Harry followed and they came to a door partially open with the doctor’s name on it. He didn’t knock. ‘Doctor Smith?’
Inside the room, Doctor Smith, his shiny head reflecting in the cold, white light from the bulbs in the ceiling, was in the middle of getting his things together to leave.
‘I was told this was an emergency?’ the doctor said, and Harry caught the irritation in his voice. ‘That you’re very ill? I have another call to attend to I’m afraid. I can spare you a minute or two at best.’
Harry sat down and smiled. ‘Well, I’m not ill,’ he said. ‘But I’m a very good actor.’
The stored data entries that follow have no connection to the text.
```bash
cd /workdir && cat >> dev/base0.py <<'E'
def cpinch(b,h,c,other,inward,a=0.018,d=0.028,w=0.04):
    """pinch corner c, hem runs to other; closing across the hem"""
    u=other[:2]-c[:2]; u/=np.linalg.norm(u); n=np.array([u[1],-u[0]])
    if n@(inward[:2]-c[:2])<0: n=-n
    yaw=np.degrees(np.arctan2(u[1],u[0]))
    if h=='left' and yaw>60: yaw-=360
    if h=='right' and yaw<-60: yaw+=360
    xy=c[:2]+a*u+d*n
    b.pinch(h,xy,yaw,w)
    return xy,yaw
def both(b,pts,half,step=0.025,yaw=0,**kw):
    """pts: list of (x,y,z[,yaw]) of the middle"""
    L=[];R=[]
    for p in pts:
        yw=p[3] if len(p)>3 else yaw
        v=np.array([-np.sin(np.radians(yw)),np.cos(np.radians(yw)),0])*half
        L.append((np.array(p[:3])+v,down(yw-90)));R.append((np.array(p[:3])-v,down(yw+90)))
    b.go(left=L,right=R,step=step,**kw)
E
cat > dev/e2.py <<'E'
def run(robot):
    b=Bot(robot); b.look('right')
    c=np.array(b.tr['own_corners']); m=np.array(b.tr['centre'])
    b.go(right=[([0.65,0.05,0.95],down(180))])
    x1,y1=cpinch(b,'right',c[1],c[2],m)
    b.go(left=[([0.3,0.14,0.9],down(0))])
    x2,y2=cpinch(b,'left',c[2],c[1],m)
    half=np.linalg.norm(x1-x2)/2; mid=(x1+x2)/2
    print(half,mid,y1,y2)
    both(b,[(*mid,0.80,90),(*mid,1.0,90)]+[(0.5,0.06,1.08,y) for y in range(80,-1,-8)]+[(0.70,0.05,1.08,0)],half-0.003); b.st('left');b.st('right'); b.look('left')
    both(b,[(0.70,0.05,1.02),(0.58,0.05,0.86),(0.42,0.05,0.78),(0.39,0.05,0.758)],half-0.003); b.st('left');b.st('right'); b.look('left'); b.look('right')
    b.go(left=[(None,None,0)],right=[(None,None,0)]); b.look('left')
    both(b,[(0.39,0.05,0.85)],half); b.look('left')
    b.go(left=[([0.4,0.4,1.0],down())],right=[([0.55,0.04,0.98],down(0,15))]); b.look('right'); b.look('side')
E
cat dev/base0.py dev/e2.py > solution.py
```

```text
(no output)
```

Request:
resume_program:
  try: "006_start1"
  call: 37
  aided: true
The doctor didn’t look exactly impressed. ‘Look, I can’t just have you barge in! I’m not being rude, I promise, it’s just that police or not, it’s not fair on everyone else, is it? Can you come back later? I should be able to find some time at the end of the day. I’m assuming this is about the thing on Monday?’ He checked his watch. ‘Look, I really need to get going.’
Harry sat forward, folded his hands together, and stared across at the doctor. ‘This is urgent,’ he said. ‘And we really need your help. It can’t wait. I’m sorry. Two minutes, that’s all we need.’
Doctor Smith leaned across his desk. ‘I’m not sure what else I can help you with or about,’ he said. ‘You got the files I sent through, yes?’
‘PCSO Dinsdale here shared them with me,’ Harry said, ‘but it’s not about that.’
‘Then what is it about?’
Harry quickly explained as much as he could, then took the file from Jim and opened it at the page with the section that had been scribbled out.
‘What am I looking at exactly?’ the doctor asked, peering at the page in front of him.
‘These are school files,’ Harry said. ‘Logbooks, from the primary school at the end of town. And we have reason to believe that something happened on this date and I need to know what it is.’
‘Why?’
‘Because I do,’ Harry said. ‘Can you help?’
‘I’m not sure how.’
‘We think an accident might have happened,’ Jim said. ‘Thought here would be the best place to start.’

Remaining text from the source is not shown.